Sale temps pour les piafs

Excusez-moi de dire ça, mais Dame-Nature est vraiment une belle salope. À quoi ça sert de se faire chier tout le printemps avec les parades amoureuses, la nidification, la couvée et l'éducation des petits, si c'est pour qu'une stupide bourrasque vienne tout foutre par terre ?

Catastrophe thermonucléaire chez les pies. Leur oisillon, sûrement le dernier de la nichée vu la taille, a été emporté par le vent. Il a été sonné, le chien a voulu le bouffer, mais ça va, il se remet tranquillement dans mon sous-sol. Le problème c'est qu'une heure plus tard, une deuxième rafale a fait tomber la Villa des parents.
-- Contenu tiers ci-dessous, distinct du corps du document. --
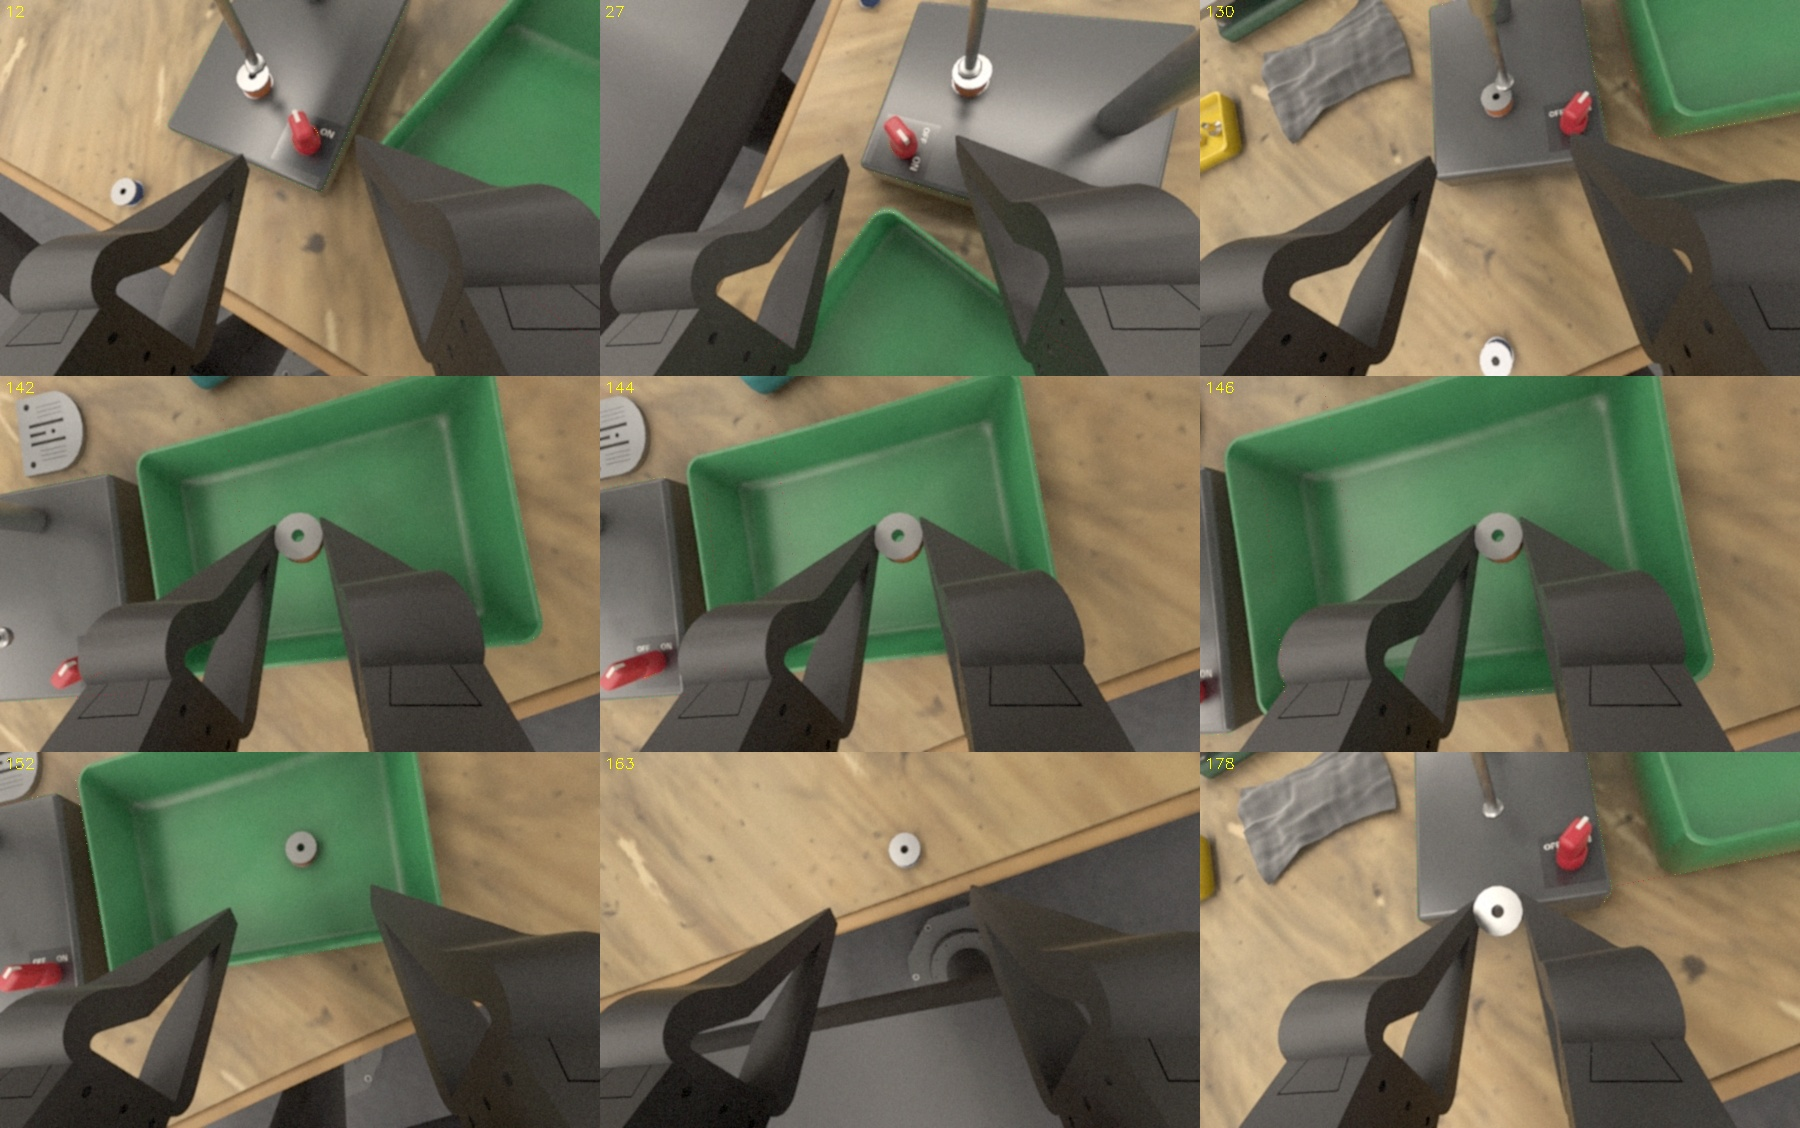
Depuis, c'est la panique : ça s'agite, ça craquette à tout va, ça s'inquiète sûrement, mais je ne vois pas d'issue au problème. Sans nid, je peux pas leur rendre le petit : il va se faire bouffer par les chats du quartier dans l'heure qui suit.

Vous avez déjà vu un nid de pie ? C'est incroyable, le boulot que ça représente. Une base en grosses branches, puis des fondations en terre séchée, une charpente circulaire en brindilles de plus en plus fines, et à l'intérieur, un tendre coussin d'herbes fines. Des heures et des heures de boulot, une science innée de l'architecture, une intelligence pratique jamais démentie... Les promoteurs immobiliers feraient bien d'en prendre de la graine. J'aurais du mal à reproduire un ouvrage aussi fin avec mes mains, alors avec un bec... Quand on pense que ces oiseaux n'ont même pas d'assurance multirisque-habitation, ça file le vertige.

En attendant, me voilà tuteur légal d'une magnifique petite pie. Pour fêter l'adoption, elle m'a chié dessus deux fois, je sens que notre histoire est partie pour durer.

Du coup, je suis allé voir comment ça se passait chez les tourterelles. Rassurez-vous, ça tient le coup. Voilà de bons parents : depuis que les petits sont nés, on revoyait le couple Tourterelle sortir de temps en temps. Ils devaient se refaire les promenades de l'époque insouciante : un petit tour sur mon toit où ils se sont rencontrés, un autre sur la haie du voisin, une virée sur le lampadaire... Maintenant, je sais pourquoi on dit « des tourtereaux » pour désigner des amoureux : ces bestioles-là ne se déplacent qu'à deux. Mais le vent a commencé à souffler, alors Madame Tourterelle est illico retournée à son poste. Depuis, elle veille au grain, avec l'obstination qui la caractérise depuis qu'on s'est rencontrés.

Demain, je vous donnerai des nouvelles des hirondelles.